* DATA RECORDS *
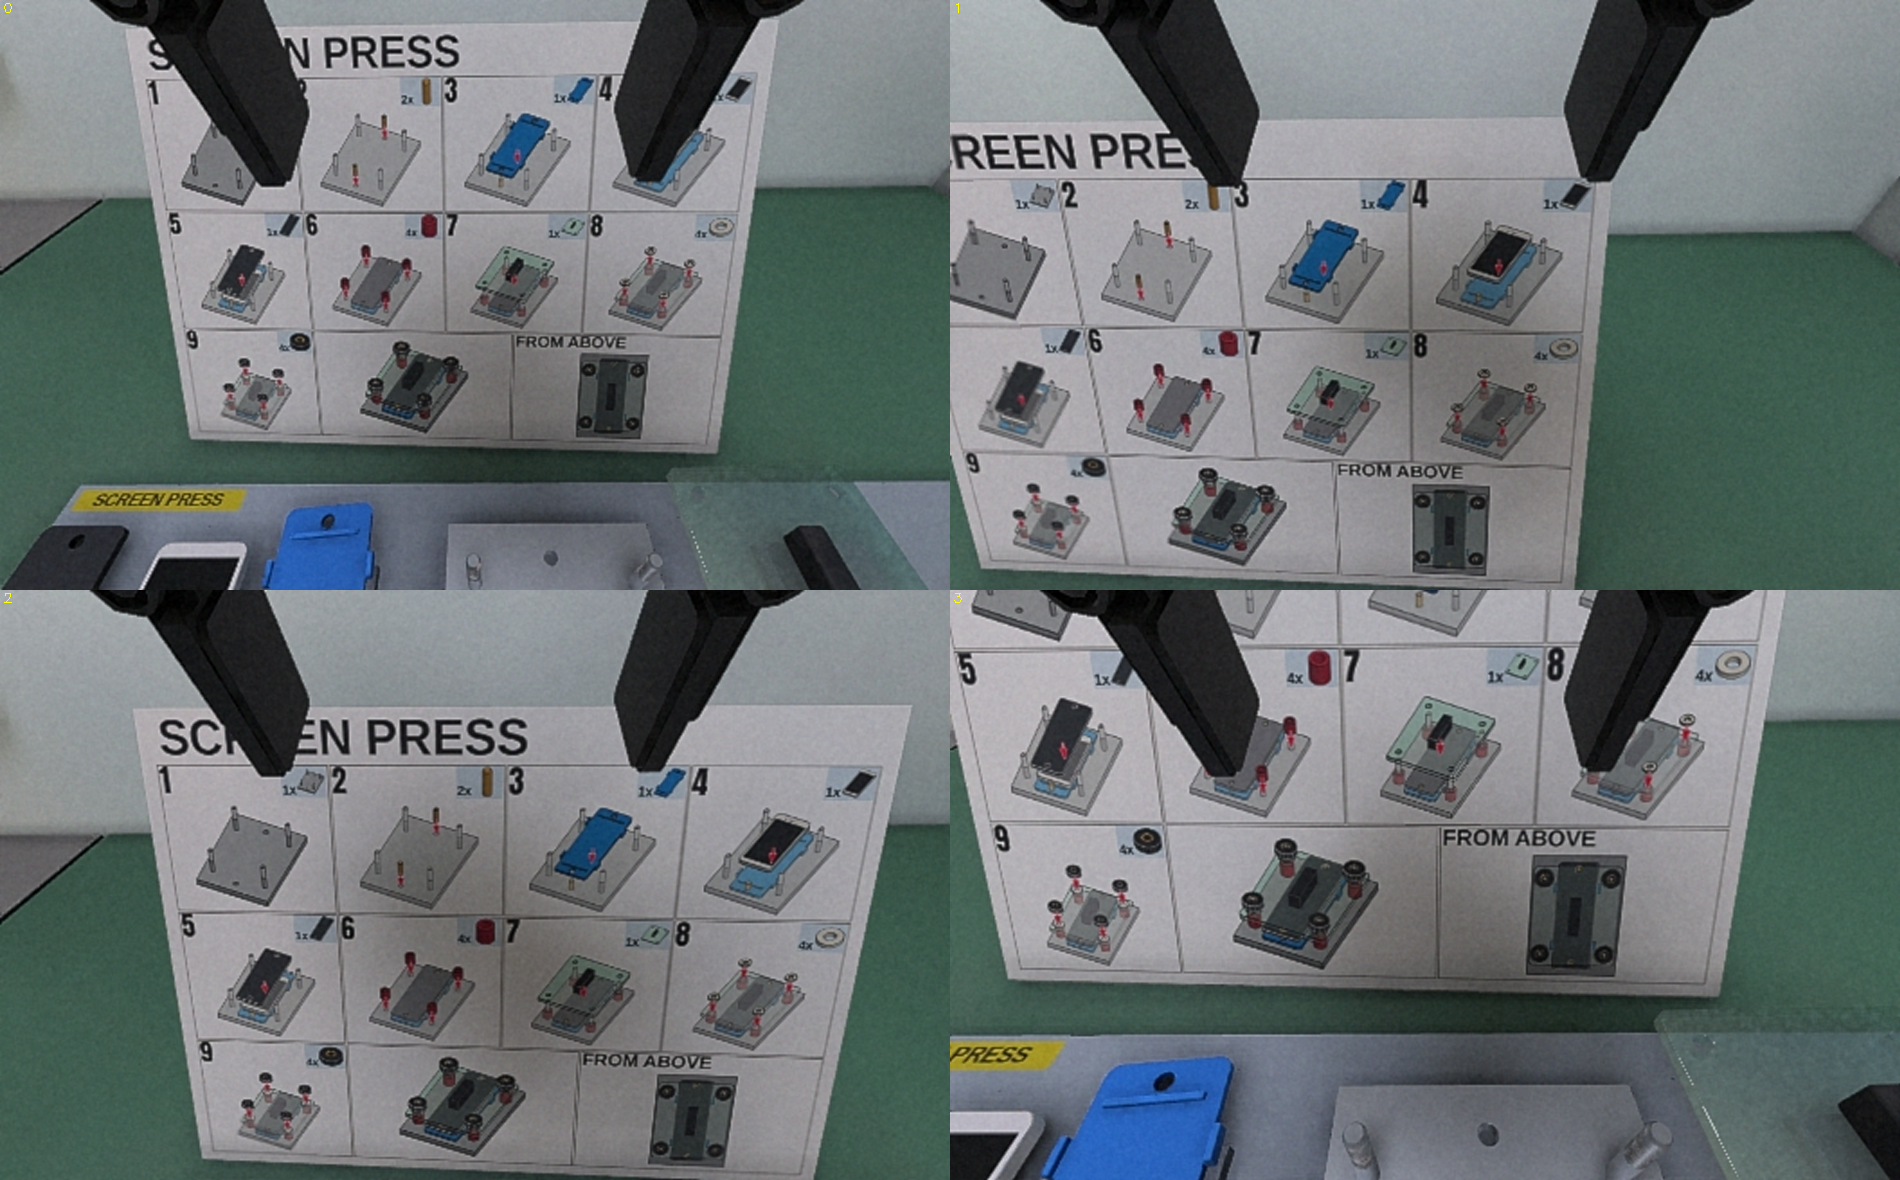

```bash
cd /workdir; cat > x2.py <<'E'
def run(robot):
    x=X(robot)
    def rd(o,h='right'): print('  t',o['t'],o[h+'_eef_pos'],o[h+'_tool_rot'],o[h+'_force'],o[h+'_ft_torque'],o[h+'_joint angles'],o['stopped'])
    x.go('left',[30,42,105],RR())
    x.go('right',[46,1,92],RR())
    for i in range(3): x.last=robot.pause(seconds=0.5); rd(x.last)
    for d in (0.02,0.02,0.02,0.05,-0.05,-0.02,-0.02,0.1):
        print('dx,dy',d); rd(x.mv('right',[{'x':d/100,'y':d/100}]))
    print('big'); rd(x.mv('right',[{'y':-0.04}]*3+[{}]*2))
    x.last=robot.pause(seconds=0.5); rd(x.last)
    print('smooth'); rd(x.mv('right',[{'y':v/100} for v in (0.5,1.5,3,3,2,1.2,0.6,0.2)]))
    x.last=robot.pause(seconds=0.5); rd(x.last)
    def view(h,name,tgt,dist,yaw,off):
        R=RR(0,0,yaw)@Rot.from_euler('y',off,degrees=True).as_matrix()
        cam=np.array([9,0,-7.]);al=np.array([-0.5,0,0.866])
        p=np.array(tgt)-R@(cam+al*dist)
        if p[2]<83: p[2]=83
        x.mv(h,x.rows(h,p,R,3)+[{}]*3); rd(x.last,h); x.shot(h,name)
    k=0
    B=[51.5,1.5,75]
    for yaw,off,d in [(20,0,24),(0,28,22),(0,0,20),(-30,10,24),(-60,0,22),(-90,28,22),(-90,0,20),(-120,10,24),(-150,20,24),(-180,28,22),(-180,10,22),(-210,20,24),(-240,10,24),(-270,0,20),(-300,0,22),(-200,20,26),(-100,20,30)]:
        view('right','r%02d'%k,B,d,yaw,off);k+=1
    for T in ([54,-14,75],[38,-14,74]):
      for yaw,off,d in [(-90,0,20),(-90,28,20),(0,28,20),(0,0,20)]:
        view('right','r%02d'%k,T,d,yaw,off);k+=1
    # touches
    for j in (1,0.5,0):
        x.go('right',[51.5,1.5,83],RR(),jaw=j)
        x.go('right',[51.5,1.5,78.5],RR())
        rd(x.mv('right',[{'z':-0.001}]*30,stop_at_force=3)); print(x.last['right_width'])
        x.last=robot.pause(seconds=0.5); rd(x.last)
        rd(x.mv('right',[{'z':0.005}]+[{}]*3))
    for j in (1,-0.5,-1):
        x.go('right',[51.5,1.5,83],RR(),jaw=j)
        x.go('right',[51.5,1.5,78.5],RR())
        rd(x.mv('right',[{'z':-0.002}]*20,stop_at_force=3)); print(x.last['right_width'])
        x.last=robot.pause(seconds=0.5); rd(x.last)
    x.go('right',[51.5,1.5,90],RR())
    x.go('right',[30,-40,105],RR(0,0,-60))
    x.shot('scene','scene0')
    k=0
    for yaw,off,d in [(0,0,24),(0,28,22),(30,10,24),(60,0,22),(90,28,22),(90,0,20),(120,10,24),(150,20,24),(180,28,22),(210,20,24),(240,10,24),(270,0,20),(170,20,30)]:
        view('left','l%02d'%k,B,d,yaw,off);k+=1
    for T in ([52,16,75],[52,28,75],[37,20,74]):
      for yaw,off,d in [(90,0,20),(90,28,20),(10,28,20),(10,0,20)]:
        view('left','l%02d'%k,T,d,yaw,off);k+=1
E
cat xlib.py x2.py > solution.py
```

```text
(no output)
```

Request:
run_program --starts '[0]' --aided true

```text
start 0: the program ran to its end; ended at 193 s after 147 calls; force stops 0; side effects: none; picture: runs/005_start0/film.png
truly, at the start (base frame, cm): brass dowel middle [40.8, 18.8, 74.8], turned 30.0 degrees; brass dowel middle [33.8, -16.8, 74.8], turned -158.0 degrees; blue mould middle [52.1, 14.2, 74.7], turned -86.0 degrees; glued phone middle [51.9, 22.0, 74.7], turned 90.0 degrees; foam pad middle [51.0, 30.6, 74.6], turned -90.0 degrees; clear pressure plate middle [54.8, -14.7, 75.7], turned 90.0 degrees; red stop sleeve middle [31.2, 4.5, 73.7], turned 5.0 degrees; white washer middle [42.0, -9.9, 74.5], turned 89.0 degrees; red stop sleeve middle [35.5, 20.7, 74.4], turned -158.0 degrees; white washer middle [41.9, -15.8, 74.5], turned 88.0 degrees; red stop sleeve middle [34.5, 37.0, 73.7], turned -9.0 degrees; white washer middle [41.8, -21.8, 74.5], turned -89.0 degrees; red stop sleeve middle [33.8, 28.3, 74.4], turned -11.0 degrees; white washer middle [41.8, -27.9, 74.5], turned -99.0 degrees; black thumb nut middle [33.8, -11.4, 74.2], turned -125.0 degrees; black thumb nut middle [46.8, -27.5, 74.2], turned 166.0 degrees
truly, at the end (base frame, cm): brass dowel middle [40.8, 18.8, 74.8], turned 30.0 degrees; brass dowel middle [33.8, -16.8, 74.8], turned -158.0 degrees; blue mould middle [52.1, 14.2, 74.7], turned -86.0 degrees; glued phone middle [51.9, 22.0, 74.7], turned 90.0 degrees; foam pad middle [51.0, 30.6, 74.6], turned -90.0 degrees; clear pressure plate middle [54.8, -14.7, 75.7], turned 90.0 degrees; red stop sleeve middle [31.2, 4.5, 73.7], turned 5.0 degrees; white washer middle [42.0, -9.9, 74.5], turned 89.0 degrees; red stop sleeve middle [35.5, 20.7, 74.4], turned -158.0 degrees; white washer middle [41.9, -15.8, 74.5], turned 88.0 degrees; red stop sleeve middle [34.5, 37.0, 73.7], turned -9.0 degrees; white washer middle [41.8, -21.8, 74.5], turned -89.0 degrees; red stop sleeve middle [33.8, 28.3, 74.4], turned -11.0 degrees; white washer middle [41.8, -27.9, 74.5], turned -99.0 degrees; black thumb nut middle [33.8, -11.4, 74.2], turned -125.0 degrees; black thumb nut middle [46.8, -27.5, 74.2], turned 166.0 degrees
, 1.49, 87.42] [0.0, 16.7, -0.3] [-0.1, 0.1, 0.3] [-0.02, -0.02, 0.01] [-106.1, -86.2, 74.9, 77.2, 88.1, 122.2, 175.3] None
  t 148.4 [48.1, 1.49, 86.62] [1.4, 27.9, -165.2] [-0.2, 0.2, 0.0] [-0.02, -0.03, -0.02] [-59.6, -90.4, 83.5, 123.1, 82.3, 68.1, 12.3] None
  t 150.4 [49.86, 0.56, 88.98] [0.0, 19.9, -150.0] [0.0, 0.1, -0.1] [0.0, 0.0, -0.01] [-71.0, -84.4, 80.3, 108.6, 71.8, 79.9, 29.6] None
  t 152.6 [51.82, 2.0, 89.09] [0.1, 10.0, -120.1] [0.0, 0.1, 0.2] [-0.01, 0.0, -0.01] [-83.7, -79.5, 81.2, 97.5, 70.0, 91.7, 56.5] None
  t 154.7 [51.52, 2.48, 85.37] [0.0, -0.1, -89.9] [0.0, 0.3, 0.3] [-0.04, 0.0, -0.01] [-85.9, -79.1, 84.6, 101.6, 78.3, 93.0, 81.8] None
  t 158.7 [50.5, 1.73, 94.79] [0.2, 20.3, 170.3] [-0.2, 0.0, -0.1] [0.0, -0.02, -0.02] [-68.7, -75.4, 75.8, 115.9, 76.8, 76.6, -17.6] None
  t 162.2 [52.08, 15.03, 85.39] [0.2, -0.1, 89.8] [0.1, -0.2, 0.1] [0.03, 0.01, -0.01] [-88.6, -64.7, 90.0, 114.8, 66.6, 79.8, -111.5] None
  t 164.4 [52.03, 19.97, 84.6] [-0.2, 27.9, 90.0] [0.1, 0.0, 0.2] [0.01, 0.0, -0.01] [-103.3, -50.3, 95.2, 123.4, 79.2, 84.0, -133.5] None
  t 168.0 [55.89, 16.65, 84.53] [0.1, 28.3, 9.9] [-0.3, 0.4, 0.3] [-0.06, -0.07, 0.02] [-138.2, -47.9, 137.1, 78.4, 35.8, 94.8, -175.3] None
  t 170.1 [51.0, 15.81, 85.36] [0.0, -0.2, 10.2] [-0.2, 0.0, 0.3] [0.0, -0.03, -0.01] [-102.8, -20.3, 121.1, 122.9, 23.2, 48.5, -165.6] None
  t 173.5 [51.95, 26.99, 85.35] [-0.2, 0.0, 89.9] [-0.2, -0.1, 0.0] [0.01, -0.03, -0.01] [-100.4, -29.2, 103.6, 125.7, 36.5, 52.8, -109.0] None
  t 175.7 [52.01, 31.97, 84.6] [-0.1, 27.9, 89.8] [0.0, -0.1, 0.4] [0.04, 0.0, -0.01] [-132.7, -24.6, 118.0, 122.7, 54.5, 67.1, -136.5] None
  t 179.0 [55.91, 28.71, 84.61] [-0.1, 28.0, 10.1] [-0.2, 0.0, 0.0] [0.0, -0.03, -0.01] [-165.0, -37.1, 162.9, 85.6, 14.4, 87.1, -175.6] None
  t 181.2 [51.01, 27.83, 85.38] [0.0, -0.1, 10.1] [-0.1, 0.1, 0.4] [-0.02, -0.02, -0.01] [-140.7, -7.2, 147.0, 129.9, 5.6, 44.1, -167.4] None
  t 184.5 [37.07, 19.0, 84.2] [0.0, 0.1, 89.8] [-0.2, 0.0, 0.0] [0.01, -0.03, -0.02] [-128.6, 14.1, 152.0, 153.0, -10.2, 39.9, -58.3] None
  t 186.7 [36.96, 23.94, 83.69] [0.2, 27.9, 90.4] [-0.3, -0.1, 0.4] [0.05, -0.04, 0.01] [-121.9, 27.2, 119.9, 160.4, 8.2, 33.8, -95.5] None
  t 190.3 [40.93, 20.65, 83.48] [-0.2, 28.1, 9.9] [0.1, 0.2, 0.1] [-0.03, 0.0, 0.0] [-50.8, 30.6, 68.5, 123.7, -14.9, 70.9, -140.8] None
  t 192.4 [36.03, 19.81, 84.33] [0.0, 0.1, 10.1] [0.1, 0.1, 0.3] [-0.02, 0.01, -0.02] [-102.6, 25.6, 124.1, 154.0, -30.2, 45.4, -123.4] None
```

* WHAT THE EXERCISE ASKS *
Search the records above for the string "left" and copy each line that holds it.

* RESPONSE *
    x.go('left',[30,42,105],RR())
        view('left','l%02d'%k,B,d,yaw,off);k+=1
        view('left','l%02d'%k,T,d,yaw,off);k+=1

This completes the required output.